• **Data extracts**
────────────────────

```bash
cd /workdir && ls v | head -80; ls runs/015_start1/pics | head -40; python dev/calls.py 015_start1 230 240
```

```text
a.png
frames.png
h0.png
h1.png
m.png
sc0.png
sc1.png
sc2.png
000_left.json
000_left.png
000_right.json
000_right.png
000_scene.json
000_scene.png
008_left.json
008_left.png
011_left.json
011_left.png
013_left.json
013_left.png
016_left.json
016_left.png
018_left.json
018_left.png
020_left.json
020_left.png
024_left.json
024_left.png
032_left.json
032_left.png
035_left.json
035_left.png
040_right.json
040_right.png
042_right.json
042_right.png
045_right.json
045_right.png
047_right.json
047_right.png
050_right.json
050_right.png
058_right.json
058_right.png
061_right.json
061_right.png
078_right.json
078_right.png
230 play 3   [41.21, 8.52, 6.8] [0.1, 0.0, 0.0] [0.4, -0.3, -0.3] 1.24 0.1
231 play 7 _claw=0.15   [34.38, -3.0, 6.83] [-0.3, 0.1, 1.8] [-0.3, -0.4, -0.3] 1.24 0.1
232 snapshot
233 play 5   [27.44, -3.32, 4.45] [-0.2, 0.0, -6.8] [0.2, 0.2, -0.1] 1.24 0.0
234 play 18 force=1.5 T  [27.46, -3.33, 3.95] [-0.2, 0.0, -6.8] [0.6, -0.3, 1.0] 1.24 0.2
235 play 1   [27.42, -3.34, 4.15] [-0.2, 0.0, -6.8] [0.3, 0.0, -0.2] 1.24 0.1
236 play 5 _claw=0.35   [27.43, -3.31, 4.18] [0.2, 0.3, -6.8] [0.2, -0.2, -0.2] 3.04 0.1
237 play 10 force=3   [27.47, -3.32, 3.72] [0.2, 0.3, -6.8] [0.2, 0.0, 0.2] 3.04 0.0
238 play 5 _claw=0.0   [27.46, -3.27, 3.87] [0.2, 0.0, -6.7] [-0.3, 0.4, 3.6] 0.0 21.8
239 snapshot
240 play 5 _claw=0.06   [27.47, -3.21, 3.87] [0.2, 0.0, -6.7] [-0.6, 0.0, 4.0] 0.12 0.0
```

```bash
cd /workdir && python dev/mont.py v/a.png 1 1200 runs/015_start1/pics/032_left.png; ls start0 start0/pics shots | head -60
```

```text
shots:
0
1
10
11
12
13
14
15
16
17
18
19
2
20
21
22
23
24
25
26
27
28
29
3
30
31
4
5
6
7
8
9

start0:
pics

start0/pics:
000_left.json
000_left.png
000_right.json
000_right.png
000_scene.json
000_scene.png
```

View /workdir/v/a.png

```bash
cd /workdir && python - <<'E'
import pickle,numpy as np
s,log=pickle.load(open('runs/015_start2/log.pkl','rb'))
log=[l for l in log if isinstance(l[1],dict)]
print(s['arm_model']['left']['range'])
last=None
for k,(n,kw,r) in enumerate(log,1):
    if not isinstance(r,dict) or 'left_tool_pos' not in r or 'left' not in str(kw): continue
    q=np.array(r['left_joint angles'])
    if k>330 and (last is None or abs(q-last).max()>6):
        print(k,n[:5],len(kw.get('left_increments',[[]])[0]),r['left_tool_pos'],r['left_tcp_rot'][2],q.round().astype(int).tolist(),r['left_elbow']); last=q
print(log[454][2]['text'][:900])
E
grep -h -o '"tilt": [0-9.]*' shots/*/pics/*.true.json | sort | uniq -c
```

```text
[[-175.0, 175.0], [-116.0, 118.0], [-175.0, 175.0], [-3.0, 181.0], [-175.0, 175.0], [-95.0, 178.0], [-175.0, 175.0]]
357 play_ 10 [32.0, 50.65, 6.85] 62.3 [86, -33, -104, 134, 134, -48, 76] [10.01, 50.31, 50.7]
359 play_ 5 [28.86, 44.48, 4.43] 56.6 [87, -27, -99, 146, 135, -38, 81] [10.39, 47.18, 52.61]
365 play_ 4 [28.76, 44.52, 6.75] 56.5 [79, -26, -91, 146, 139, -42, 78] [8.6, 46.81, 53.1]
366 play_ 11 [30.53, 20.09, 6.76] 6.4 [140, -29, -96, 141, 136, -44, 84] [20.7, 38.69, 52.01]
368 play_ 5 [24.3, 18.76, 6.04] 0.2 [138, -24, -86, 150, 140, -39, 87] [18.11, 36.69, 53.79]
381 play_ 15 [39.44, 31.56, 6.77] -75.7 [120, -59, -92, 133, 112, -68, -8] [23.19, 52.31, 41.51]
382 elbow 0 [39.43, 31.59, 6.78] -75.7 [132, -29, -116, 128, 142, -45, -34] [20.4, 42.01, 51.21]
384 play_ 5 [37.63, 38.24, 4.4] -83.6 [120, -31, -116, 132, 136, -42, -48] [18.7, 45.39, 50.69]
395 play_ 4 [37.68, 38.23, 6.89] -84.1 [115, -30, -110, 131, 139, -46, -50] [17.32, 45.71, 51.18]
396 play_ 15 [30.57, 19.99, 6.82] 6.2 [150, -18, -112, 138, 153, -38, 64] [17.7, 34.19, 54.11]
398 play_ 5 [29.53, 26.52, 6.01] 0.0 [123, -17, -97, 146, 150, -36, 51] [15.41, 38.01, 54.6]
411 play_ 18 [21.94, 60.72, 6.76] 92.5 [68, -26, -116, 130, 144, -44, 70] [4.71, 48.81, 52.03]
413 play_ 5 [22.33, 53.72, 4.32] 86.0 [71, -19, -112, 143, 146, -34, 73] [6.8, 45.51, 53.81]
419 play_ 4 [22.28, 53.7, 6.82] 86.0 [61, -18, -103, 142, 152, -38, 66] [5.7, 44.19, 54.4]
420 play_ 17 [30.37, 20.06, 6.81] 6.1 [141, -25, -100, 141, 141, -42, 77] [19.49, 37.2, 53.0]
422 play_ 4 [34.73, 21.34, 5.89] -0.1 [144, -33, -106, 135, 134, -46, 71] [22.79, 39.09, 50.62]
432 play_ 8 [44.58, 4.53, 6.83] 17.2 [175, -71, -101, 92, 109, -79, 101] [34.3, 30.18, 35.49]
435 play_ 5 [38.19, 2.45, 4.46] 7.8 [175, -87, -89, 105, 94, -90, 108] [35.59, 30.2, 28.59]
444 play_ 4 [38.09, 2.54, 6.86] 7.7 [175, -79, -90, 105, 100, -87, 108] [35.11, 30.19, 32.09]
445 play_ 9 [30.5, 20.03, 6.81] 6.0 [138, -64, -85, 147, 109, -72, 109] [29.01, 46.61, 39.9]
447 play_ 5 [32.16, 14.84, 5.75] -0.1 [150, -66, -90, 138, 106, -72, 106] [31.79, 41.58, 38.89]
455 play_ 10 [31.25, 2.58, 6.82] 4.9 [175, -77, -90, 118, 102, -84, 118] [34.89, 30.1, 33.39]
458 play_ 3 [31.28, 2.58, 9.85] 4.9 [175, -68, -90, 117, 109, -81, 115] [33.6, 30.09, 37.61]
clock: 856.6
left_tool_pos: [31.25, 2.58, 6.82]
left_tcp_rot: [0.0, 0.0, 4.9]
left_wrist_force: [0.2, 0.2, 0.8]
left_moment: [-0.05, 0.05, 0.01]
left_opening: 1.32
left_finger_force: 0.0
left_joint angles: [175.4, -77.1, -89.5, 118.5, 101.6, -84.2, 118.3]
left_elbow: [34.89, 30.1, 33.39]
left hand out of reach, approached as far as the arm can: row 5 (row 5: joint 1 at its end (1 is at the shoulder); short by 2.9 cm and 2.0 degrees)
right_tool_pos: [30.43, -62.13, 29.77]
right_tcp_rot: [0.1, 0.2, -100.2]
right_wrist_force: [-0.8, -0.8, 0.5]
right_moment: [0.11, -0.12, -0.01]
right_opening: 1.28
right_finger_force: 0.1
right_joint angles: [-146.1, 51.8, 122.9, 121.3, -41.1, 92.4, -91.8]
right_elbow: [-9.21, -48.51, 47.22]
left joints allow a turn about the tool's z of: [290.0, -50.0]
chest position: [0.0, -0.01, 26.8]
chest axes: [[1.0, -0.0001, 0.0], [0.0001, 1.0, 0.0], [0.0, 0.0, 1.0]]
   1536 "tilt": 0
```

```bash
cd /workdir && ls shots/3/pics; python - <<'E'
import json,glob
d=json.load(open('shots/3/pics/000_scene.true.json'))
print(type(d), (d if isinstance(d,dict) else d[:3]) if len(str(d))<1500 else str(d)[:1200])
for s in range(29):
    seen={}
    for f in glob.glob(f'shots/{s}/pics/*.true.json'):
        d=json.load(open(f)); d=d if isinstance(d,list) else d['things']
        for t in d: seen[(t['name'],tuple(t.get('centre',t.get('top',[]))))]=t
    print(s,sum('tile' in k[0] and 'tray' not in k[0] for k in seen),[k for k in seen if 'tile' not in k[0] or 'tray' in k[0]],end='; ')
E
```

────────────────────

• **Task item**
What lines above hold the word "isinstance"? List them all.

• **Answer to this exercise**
log=[l for l in log if isinstance(l[1],dict)]
    if not isinstance(r,dict) or 'left_tool_pos' not in r or 'left' not in str(kw): continue
print(type(d), (d if isinstance(d,dict) else d[:3]) if len(str(d))<1500 else str(d)[:1200])
        d=json.load(open(f)); d=d if isinstance(d,list) else d['things']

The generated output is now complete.